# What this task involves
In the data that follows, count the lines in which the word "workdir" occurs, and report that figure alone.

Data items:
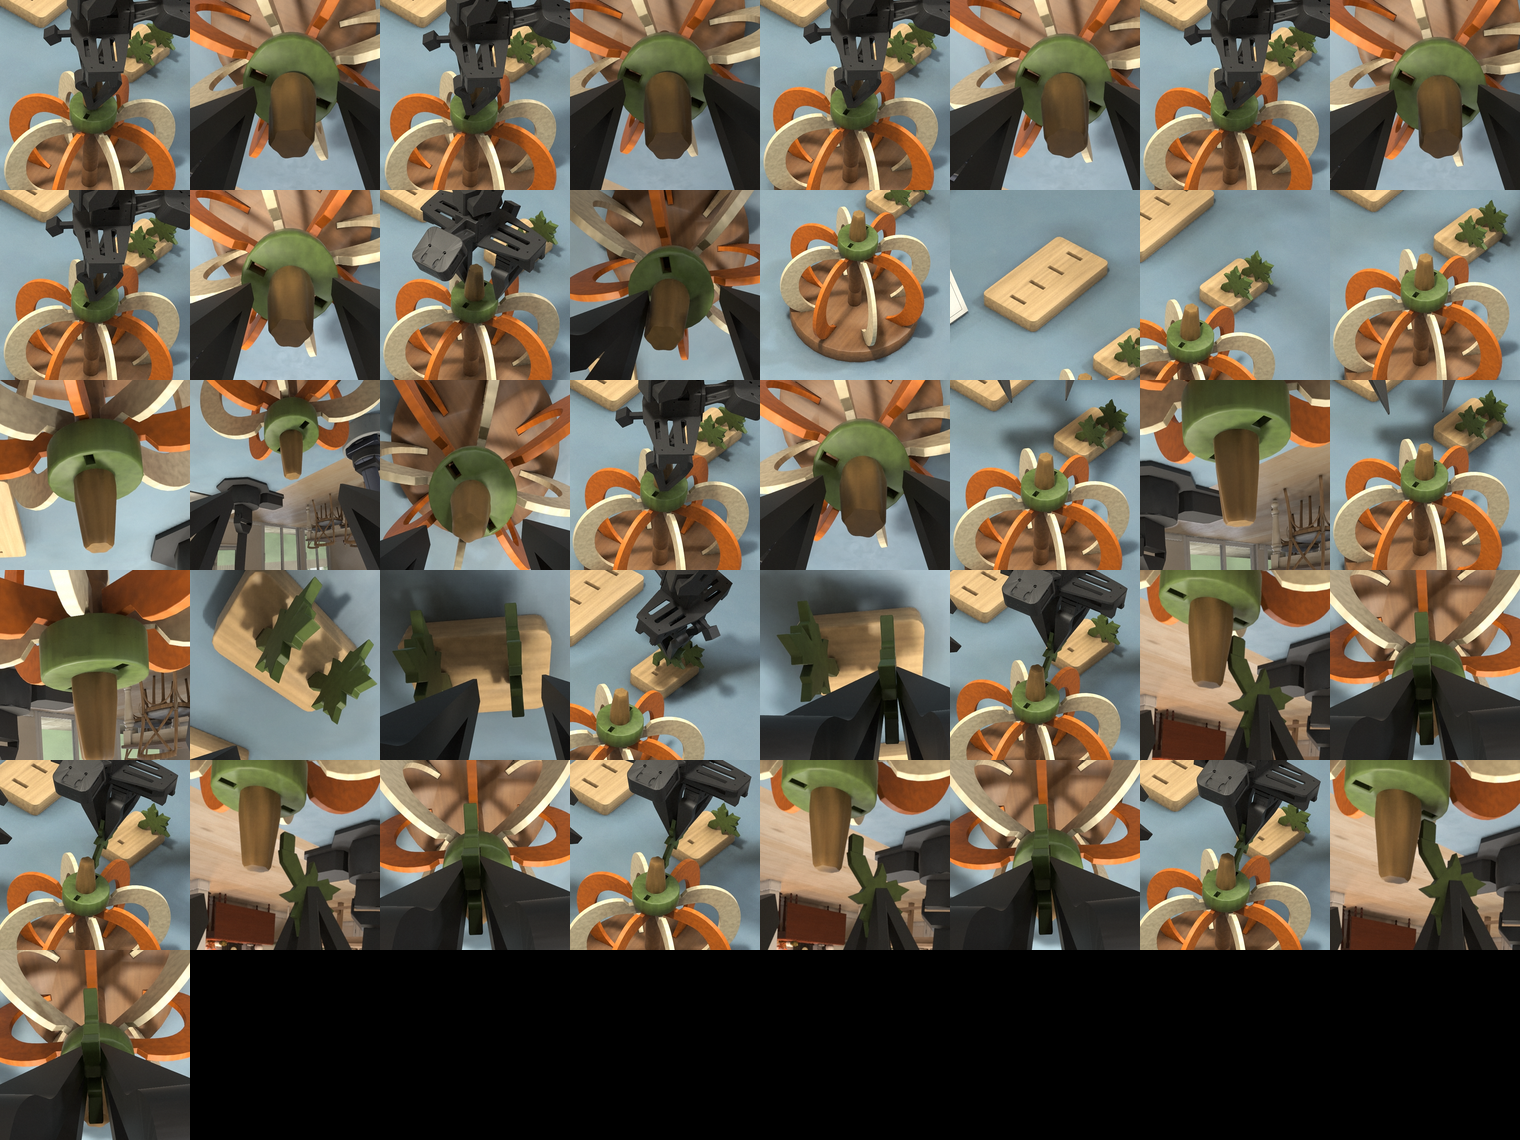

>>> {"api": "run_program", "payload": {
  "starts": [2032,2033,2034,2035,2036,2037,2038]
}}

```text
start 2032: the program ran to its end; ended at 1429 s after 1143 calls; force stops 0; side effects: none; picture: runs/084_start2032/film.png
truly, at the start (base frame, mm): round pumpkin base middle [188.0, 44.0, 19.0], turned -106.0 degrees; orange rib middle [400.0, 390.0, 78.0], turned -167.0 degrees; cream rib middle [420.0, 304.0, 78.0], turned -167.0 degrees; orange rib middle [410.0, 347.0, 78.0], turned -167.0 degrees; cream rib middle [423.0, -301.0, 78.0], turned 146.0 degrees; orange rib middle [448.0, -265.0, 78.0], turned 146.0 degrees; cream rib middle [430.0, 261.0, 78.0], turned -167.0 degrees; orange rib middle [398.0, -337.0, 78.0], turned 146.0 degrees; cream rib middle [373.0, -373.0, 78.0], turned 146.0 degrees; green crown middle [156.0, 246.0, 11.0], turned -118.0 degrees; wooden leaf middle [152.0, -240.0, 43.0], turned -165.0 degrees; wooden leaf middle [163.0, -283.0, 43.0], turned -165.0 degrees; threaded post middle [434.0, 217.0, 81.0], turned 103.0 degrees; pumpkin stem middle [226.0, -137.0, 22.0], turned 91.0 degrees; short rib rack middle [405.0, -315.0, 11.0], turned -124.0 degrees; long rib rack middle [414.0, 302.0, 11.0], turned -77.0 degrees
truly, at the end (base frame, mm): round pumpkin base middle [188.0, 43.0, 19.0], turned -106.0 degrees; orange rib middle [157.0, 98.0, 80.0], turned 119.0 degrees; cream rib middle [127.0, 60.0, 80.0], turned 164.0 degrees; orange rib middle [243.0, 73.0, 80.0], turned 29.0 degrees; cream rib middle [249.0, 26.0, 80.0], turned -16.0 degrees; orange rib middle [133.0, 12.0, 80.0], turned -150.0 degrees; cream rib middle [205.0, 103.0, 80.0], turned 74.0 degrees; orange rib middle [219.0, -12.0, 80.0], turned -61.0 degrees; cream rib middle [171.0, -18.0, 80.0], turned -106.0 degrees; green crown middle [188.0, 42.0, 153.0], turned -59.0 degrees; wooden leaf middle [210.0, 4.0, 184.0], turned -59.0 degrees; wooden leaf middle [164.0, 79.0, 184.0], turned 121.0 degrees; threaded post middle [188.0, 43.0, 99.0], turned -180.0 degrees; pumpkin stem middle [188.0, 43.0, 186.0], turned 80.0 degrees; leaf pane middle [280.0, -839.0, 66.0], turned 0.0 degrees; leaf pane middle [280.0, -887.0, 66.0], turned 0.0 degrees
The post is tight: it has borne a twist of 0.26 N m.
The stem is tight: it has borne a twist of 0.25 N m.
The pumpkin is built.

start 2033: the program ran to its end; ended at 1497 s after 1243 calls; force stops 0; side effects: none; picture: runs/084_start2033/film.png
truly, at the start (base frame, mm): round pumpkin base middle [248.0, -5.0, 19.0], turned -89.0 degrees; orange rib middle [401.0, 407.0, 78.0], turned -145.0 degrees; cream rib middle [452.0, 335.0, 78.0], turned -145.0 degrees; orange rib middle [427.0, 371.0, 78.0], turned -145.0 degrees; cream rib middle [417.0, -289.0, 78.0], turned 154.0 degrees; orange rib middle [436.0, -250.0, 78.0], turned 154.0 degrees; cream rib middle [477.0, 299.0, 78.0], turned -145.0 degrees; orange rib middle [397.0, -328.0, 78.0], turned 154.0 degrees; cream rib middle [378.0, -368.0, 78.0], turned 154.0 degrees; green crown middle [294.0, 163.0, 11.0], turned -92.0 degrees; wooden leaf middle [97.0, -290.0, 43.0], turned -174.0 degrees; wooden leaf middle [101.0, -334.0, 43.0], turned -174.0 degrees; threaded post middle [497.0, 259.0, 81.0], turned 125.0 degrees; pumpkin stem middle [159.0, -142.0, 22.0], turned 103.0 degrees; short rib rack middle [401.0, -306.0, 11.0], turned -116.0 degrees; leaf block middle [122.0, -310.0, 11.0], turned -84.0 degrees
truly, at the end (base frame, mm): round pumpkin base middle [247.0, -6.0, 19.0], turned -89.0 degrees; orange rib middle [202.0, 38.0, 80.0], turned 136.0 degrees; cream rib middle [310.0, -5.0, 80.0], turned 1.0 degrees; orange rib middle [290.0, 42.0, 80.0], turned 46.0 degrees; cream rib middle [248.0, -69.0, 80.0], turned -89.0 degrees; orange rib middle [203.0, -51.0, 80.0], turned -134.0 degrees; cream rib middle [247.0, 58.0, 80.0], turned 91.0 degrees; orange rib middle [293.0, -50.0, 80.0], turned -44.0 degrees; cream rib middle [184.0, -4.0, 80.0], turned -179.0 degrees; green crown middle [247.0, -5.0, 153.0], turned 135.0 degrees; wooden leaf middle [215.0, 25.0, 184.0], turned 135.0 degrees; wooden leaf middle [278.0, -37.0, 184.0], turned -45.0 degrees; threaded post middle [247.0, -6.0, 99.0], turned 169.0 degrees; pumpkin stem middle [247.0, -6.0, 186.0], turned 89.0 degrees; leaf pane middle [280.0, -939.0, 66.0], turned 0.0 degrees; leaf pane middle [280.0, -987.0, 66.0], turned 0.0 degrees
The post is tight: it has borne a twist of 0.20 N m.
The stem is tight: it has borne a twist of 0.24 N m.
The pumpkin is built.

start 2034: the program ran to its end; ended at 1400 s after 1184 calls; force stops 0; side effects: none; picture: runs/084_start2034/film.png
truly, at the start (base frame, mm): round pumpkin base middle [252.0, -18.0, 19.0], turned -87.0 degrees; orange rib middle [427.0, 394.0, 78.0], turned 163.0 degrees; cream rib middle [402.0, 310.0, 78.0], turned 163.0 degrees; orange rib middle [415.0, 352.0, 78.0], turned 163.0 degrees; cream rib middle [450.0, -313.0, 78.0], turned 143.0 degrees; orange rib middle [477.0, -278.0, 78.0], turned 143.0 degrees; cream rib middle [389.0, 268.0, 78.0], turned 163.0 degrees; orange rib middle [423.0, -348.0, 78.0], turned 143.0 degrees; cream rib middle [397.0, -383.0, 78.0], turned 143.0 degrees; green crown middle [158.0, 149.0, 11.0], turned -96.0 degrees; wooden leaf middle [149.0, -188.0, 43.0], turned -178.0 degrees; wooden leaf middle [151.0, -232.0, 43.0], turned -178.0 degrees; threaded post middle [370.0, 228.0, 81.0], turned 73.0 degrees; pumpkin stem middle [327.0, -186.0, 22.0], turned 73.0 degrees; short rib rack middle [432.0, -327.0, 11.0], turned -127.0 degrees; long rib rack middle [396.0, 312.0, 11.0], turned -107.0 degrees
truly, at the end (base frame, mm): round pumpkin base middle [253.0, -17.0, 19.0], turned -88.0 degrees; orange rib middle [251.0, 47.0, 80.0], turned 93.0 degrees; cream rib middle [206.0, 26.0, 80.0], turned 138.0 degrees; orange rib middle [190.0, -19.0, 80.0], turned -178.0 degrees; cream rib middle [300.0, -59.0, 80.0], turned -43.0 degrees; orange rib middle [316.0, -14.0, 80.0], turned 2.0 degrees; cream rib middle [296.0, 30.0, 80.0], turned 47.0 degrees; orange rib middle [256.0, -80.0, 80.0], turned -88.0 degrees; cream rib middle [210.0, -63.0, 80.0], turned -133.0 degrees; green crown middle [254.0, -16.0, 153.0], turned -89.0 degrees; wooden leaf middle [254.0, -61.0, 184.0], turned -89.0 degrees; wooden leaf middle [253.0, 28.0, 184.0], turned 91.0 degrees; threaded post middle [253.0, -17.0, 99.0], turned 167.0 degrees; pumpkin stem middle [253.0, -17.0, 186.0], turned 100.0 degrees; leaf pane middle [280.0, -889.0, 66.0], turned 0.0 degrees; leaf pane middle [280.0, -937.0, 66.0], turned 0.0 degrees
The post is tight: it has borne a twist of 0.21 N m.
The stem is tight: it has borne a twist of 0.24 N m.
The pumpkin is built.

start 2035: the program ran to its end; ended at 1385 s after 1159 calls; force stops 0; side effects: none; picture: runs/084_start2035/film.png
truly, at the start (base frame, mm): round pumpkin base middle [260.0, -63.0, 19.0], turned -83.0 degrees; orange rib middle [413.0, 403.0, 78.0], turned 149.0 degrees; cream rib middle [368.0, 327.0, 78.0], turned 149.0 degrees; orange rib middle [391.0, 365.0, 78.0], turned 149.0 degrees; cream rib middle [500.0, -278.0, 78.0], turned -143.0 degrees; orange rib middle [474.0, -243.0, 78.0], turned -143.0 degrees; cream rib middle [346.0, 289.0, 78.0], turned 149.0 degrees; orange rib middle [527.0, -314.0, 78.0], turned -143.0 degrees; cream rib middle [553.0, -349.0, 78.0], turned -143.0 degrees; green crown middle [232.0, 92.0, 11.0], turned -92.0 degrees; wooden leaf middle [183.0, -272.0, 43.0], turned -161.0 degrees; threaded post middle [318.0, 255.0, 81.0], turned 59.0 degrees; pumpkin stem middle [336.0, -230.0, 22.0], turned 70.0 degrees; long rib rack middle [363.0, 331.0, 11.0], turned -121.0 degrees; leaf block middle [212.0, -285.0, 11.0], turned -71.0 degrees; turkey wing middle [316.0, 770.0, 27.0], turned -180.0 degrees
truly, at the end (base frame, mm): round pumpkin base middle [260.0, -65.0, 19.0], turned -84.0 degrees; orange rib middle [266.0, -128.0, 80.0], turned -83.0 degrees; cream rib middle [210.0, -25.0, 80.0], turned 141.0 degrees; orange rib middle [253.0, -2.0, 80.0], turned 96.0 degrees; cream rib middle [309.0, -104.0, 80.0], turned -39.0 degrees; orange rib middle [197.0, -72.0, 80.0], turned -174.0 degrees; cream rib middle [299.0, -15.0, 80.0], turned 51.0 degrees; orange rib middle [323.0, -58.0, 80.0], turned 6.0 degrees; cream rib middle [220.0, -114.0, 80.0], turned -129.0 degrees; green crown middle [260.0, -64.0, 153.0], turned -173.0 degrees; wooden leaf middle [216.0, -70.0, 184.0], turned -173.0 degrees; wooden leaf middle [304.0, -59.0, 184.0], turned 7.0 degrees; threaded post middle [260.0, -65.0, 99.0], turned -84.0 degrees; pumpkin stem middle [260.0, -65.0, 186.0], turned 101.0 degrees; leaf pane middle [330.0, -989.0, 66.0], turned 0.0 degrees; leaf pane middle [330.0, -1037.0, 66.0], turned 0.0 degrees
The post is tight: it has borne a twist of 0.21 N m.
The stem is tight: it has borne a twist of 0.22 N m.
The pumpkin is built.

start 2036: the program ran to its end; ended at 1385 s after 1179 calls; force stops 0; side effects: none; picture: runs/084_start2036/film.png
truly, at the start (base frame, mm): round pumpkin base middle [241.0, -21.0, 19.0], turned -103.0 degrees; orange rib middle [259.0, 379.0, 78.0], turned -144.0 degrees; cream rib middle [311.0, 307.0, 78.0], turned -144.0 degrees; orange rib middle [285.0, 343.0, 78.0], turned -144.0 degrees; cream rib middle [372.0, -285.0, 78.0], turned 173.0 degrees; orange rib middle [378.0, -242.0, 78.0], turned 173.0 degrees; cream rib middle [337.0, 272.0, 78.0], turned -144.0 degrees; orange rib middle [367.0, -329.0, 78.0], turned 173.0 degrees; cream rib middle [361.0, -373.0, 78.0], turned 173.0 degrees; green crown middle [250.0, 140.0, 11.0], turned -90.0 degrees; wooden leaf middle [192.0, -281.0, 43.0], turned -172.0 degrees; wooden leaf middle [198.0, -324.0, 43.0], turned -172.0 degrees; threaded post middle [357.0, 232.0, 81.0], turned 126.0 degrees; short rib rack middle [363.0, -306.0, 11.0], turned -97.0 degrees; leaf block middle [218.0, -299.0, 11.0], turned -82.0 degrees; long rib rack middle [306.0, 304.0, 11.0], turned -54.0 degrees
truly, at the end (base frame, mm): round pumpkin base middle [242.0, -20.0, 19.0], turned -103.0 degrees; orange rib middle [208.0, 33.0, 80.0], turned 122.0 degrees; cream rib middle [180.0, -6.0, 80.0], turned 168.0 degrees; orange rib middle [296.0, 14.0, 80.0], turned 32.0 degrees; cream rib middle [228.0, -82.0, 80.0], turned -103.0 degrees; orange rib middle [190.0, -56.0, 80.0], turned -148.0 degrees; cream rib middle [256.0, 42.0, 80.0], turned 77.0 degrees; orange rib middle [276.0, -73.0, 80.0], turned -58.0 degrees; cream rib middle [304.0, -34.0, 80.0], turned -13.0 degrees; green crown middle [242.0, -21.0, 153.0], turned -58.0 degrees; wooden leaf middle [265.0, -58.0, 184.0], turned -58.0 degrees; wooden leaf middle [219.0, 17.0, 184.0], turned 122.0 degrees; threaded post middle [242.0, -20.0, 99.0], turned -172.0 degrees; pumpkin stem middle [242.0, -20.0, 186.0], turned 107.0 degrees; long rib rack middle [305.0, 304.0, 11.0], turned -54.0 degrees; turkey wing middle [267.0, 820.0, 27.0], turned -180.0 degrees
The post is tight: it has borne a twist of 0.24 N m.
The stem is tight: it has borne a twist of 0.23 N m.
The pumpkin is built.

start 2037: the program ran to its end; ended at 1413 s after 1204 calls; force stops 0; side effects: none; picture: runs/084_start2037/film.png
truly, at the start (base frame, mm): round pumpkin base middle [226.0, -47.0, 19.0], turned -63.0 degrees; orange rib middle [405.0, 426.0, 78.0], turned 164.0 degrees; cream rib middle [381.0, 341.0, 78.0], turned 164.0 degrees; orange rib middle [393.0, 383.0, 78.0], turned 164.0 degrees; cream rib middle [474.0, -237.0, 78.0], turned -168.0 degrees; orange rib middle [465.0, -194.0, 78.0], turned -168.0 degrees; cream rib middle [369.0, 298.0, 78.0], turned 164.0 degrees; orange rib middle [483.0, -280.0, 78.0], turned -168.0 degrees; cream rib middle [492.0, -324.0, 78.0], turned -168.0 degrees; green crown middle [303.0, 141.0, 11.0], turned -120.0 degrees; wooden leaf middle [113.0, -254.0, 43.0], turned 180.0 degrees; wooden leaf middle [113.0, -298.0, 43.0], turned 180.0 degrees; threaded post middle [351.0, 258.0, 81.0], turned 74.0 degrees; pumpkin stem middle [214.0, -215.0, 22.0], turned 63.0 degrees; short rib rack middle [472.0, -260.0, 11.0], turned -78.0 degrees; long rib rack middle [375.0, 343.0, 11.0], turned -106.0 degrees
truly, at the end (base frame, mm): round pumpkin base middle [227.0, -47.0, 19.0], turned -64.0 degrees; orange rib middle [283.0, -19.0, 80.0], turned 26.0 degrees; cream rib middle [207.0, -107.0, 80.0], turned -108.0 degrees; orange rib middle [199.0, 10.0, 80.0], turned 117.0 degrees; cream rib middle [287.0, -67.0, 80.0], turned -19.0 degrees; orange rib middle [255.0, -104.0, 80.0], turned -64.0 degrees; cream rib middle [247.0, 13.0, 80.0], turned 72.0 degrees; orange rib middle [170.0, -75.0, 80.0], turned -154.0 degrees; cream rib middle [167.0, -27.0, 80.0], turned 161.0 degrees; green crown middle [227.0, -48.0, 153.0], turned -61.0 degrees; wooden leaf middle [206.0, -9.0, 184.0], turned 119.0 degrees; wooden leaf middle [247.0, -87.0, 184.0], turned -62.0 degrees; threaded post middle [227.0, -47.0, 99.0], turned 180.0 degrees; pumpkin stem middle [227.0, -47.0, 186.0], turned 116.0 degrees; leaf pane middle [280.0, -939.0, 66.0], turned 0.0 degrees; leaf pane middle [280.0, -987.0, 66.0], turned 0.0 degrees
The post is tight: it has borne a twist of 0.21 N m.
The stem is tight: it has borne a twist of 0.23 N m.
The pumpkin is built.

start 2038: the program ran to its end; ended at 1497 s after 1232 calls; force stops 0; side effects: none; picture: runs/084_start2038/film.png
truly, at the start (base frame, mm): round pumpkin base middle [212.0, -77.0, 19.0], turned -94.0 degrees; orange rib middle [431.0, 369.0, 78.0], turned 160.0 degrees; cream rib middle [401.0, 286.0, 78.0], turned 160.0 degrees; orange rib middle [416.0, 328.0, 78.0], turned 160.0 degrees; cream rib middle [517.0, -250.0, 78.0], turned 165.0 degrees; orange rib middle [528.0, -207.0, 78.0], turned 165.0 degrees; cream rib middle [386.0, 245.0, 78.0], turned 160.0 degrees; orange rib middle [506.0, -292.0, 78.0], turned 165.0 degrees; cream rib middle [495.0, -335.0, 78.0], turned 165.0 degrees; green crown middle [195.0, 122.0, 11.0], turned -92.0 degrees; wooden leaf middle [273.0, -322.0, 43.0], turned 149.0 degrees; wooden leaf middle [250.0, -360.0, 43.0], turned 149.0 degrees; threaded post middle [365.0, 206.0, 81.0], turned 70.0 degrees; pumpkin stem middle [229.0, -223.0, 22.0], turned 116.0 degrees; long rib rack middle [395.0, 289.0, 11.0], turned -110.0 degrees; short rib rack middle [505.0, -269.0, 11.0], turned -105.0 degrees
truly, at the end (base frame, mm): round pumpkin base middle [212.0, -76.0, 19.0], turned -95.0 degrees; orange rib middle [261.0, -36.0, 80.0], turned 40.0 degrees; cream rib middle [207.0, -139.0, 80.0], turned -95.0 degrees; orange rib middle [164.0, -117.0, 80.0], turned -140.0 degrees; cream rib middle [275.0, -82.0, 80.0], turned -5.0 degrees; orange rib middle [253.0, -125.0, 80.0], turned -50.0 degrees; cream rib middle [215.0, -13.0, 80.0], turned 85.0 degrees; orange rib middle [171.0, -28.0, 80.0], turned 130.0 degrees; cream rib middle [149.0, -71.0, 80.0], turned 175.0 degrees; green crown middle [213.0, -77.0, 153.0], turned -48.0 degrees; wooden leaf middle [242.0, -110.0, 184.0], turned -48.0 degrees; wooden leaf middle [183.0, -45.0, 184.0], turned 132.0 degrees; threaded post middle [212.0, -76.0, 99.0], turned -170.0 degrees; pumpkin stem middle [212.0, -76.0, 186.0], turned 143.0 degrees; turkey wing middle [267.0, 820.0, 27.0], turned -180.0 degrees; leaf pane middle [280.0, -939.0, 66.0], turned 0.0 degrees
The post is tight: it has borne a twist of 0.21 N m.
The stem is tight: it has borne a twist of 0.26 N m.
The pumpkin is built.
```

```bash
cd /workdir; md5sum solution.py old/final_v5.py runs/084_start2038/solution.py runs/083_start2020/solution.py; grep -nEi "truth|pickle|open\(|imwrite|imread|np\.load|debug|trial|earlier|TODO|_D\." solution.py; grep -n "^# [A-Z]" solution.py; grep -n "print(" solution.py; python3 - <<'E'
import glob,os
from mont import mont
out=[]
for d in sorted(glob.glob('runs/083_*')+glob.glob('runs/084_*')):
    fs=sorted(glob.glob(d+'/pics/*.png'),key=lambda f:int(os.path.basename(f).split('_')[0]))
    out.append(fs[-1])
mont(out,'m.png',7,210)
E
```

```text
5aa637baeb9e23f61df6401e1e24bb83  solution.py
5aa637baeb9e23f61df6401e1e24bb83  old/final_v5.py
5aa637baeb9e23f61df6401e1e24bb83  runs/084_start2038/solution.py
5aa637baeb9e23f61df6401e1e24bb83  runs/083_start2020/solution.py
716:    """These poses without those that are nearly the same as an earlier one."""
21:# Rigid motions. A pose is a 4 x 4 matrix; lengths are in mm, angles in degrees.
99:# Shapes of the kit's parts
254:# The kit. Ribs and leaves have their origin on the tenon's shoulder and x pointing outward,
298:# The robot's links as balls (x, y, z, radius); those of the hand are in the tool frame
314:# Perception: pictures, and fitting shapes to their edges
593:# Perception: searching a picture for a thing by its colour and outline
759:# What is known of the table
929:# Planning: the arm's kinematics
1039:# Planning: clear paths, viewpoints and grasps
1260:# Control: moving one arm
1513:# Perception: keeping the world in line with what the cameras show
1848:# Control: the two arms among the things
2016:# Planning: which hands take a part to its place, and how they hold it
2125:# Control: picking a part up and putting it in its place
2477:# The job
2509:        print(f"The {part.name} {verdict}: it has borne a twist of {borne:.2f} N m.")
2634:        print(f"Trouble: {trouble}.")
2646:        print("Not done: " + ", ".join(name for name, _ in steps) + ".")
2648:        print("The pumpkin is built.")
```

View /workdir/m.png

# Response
2